Tabel 4.10. Perubahan skor PANSS-EC setelah 24 jam diinjeksi PANSS-EC

24 jam n Mean SD P

Aripiprazol i.m. 30 6,8 0,8

Haloperidol i.m 30 7,5 1,1 0,012

Dari tabel 4.10. dapat dilihat bahwa rerata skor PANSS-EC pada pasien yang mendapatkan aripiprazol intramuskular adalah sebesar 6,8 (SD 0,8) sedangkan haloperidol intramuskular adalah sebesar 7,4 (SD 1,1).

Dari uji statistik dengan menggunakan independent samples test terhadap skor PANSS-EC pada pasien skizofrenik dengan agitasi setelah 24 jam pemberian aripiprazol intramuskular dan haloperidol intramuskular diperoleh nilai P = 0,012 (P < 0,05). Hal ini menunjukkan bahwa dijumpai perubahan skor PANSS-EC yang bermakna setelah pemberian aripiprazol intramuskular dibandingkan dengan pemberian haloperidol intramuskular setelah 24 jam.

Tabel 4.11. Perubahan tingkat keparahan agitasi dalam 24 jam setelah injeksi Tingkat keparahan

Minimal 24 jam

Aripiprazol i.m. 30 (100) Haloperidol i.m. 30 (100)

Tabel 4.11. memperlihatkan bahwa dalam waktu 24 jam, dari 30 orang pasien yang mendapat aripiprazol intramuskular, jumlah pasien dengan tingkat keparahan minimal menjadi 30 orang (100%) , sama halnya dengan 30 orang pasien yang mendapat haloperidol intramuskular, jumlah pasien dengan tingkat keparahan minimal menjadi 30 orang (100%) . Data ini tidak dianalisis karena setelah 24 jam pemberian aripiprazol intramuskular dan haloperidol intramuskular menunjukkan hasil yang sama yaitu tingkat keparahan minimal.

Tabel 4.12. Efek samping distonia akut setelah diberi injeksi

Aripiprazol i.m.

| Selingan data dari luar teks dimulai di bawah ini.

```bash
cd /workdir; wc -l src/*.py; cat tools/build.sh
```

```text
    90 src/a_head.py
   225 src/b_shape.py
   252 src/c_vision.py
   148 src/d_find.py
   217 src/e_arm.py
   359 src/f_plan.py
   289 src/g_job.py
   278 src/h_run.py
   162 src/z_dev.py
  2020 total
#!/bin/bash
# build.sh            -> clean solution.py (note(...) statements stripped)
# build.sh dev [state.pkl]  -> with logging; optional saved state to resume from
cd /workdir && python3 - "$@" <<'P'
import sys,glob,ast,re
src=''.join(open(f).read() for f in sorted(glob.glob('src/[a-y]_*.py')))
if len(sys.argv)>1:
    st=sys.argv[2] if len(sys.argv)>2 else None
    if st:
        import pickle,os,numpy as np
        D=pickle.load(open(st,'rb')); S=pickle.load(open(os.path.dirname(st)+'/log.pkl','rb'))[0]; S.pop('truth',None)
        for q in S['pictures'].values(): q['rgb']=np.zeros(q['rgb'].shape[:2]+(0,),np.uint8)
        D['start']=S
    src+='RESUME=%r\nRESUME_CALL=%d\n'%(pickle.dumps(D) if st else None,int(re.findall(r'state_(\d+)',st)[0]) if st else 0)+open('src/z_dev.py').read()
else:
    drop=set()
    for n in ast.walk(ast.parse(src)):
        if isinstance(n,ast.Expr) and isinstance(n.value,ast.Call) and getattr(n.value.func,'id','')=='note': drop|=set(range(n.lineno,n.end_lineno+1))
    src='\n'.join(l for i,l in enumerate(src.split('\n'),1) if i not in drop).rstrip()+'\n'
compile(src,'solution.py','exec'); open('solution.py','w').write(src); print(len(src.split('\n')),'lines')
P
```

Haloperidol i.m. Efek samping

n (%) n (%) Ada 0 (0) 7 (100) Tidak ada 30 (56,6) 23 (43,4)

Tabel 4.12. memperlihatkan bahwa dari 30 orang yang mendapatkan aripiprazol intramuskular tidak ada satupun yang menunjukkan efek samping distonia akut, sedangkan dari 30 orang yang mendapatkan haloperidol intramuskular yang mengalami efek samping distonia akut sebesar 7 orang (100%).